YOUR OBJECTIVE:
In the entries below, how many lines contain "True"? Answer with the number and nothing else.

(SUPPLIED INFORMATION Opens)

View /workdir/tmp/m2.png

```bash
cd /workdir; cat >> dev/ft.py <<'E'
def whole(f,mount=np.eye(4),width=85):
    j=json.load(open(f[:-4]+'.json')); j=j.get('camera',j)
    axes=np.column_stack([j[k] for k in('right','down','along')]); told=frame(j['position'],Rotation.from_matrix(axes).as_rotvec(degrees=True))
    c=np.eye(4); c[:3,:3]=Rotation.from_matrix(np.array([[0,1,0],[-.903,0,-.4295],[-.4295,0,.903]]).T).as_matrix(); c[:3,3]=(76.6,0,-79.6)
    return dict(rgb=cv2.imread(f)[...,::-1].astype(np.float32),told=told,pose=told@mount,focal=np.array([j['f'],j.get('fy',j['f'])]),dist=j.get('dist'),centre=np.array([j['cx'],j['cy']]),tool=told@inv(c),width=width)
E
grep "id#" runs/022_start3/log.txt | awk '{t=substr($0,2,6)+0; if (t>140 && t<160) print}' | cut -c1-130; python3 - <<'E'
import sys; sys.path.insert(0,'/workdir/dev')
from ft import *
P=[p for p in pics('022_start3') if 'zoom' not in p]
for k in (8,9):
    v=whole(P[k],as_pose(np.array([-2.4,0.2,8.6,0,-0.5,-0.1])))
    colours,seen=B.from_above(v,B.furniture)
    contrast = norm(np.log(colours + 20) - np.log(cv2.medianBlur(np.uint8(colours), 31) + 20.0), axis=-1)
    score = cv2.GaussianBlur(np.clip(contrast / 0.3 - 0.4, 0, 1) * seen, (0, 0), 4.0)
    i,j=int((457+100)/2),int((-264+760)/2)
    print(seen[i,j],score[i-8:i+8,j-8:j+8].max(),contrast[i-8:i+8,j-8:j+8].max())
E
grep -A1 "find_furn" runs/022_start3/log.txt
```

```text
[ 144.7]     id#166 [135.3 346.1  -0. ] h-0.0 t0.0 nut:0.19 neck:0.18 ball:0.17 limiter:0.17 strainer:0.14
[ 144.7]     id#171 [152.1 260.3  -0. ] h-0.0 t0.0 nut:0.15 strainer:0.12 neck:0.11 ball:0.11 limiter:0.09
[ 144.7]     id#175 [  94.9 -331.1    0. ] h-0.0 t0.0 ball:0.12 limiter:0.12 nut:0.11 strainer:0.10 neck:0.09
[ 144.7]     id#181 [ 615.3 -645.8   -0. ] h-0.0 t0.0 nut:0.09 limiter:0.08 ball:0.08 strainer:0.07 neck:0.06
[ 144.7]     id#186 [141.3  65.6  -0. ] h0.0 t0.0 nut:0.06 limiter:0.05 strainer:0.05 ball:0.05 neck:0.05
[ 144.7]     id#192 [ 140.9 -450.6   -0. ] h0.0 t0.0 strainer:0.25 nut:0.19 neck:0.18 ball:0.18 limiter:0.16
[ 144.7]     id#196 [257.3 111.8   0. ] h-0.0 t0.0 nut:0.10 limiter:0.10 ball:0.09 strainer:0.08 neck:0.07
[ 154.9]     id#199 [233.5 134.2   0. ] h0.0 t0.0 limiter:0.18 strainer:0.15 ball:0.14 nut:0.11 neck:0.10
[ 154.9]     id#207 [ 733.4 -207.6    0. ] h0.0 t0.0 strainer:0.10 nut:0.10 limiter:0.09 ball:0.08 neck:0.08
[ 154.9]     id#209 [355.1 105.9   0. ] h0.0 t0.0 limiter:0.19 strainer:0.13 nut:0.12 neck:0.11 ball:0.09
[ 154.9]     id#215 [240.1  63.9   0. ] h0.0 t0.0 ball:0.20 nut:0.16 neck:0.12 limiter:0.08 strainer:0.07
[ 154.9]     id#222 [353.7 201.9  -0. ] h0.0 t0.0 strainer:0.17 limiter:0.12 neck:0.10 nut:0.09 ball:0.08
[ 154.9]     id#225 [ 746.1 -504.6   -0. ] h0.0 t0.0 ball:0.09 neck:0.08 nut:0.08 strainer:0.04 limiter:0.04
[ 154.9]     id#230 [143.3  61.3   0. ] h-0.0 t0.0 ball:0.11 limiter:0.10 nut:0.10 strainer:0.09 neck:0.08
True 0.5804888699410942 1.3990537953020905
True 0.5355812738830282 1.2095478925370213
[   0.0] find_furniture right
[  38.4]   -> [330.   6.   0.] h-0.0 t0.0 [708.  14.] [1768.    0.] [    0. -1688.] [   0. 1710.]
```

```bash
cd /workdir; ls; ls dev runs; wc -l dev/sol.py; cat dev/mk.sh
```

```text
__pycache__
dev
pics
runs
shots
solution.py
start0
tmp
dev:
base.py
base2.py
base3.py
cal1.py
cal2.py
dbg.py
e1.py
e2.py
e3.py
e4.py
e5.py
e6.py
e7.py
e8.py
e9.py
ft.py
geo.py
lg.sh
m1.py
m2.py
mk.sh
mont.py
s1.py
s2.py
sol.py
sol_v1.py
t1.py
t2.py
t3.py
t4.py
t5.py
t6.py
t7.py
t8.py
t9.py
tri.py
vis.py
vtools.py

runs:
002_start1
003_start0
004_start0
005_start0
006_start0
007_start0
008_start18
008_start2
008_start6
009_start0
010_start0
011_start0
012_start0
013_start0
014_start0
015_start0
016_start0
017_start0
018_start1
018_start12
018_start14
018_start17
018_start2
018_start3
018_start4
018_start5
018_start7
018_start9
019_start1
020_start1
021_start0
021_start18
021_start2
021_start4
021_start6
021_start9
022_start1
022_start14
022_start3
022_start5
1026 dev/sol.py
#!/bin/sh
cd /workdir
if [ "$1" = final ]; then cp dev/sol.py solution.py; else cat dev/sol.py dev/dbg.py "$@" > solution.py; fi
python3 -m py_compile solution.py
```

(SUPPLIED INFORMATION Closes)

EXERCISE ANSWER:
3